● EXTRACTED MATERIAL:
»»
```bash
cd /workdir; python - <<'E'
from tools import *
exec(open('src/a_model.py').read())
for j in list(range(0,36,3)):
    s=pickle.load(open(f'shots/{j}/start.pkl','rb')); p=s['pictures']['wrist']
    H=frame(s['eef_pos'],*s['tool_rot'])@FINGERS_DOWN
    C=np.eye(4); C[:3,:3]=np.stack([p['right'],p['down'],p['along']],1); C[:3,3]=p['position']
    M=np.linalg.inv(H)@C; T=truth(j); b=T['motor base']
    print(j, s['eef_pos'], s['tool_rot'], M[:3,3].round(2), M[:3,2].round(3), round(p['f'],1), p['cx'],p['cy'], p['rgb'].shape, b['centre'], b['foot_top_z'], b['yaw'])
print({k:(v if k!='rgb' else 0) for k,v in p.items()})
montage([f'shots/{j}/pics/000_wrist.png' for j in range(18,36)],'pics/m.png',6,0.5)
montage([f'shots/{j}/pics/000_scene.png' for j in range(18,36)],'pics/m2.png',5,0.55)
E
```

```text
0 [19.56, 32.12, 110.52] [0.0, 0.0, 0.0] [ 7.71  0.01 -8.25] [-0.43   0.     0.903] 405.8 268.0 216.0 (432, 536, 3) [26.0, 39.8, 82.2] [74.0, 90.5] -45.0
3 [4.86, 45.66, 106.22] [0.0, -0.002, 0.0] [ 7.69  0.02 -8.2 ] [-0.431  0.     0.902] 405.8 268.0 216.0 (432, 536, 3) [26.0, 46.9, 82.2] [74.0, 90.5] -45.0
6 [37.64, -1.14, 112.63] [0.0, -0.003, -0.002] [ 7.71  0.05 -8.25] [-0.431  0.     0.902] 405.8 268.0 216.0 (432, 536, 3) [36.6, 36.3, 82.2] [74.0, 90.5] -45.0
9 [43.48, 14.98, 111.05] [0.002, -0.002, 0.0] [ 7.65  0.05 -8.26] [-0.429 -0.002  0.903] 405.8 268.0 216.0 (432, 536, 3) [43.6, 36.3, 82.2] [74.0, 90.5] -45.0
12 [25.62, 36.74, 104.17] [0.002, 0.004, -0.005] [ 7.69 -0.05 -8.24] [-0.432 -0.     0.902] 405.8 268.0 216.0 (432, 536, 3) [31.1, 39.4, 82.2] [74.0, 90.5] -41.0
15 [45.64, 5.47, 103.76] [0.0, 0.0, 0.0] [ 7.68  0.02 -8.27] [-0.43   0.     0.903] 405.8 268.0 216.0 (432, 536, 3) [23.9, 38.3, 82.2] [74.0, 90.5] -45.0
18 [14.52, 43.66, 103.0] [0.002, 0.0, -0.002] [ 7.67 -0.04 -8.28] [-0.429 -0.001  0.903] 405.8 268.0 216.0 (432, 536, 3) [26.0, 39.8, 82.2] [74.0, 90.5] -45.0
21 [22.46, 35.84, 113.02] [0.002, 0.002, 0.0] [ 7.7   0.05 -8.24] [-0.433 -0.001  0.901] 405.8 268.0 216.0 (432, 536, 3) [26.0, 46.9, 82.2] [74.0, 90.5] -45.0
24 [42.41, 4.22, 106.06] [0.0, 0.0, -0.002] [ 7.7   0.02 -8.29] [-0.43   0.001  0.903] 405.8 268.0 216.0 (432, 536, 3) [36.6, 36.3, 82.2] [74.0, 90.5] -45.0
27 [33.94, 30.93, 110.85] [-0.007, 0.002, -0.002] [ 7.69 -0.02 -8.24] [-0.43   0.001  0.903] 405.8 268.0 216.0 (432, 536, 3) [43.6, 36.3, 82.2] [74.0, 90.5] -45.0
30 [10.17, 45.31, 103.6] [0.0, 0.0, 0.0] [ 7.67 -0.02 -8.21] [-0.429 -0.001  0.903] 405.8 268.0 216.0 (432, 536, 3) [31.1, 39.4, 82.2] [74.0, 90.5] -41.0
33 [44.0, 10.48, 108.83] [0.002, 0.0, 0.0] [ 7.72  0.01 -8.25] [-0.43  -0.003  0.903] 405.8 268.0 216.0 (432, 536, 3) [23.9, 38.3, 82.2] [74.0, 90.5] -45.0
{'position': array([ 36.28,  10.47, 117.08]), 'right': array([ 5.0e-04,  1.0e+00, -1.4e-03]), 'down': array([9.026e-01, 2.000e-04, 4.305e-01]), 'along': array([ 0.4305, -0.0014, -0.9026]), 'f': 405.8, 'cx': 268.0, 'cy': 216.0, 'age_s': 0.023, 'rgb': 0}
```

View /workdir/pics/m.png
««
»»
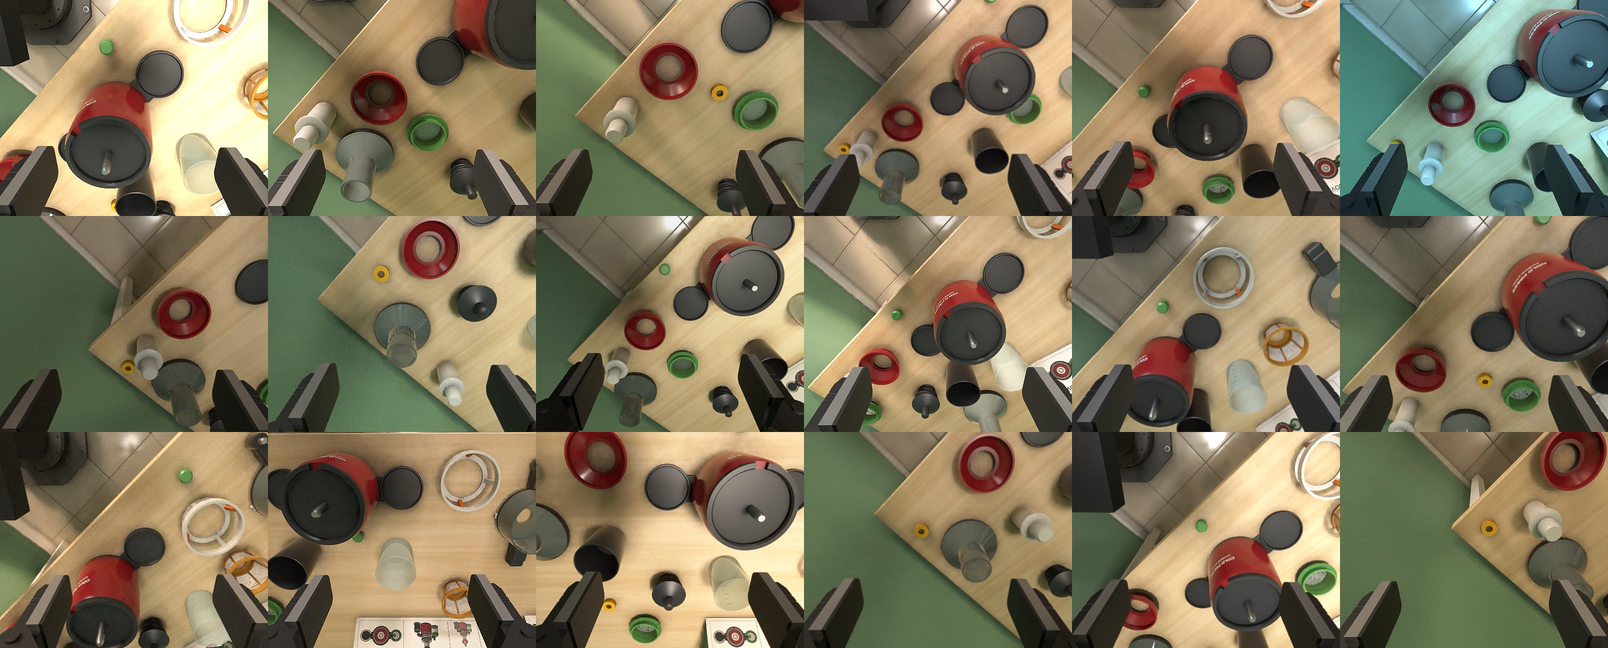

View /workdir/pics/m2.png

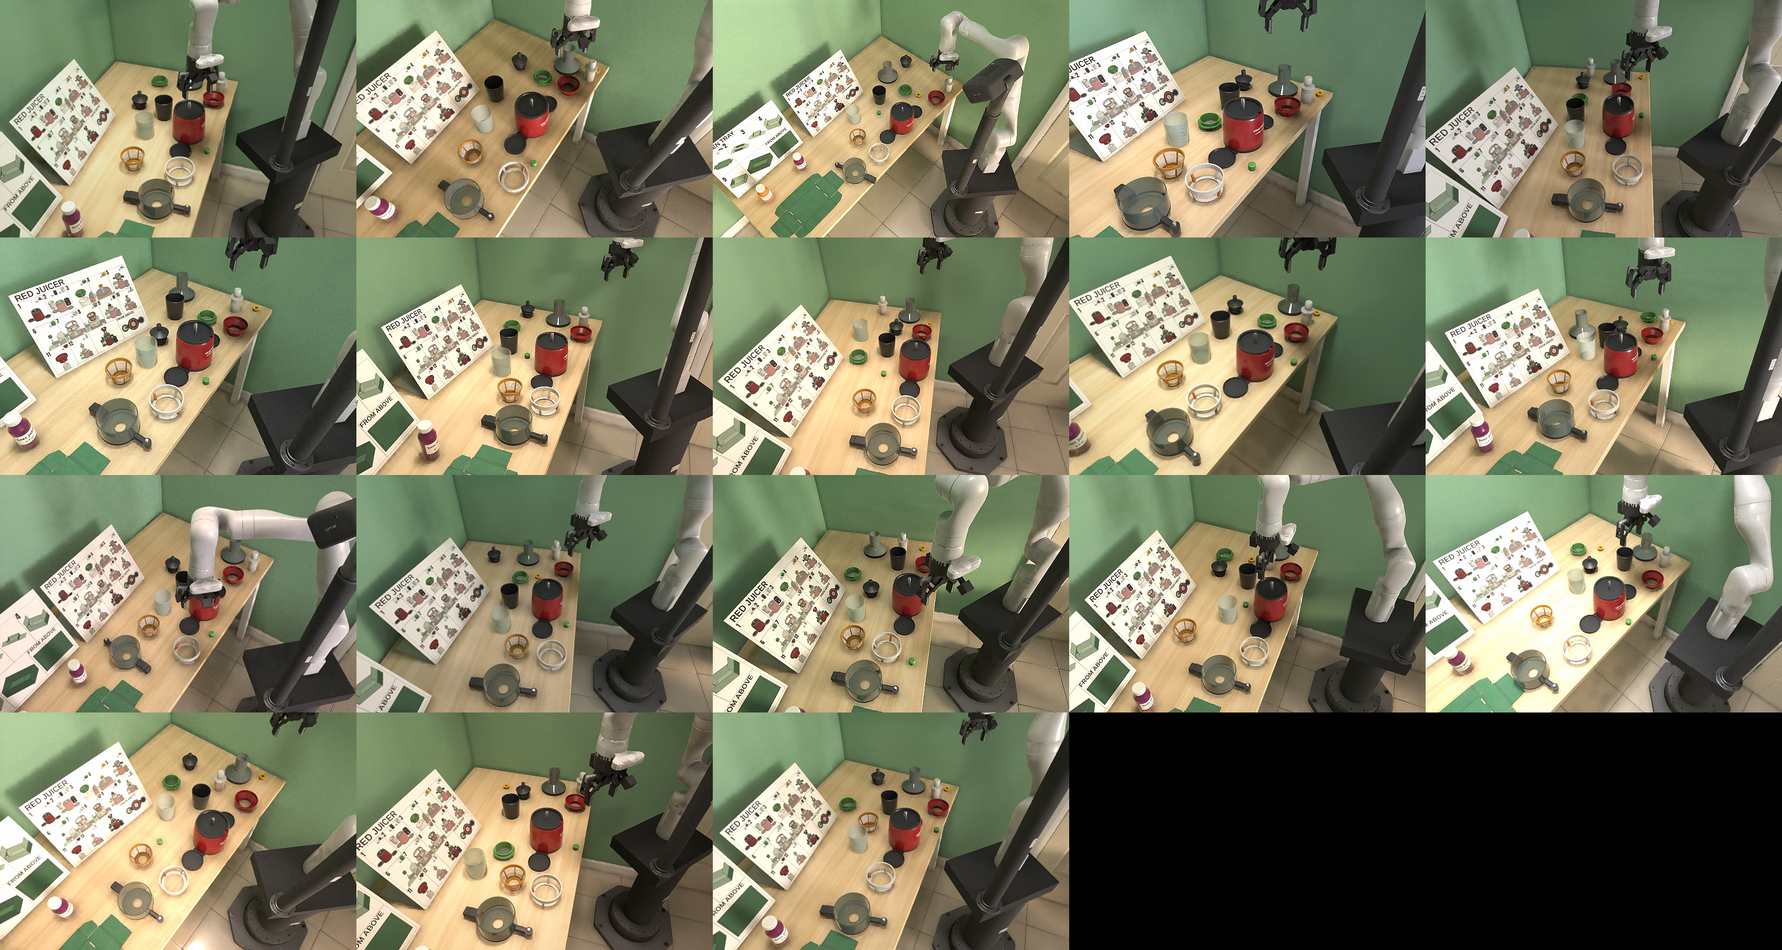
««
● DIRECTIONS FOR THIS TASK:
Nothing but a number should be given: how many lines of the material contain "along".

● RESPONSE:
2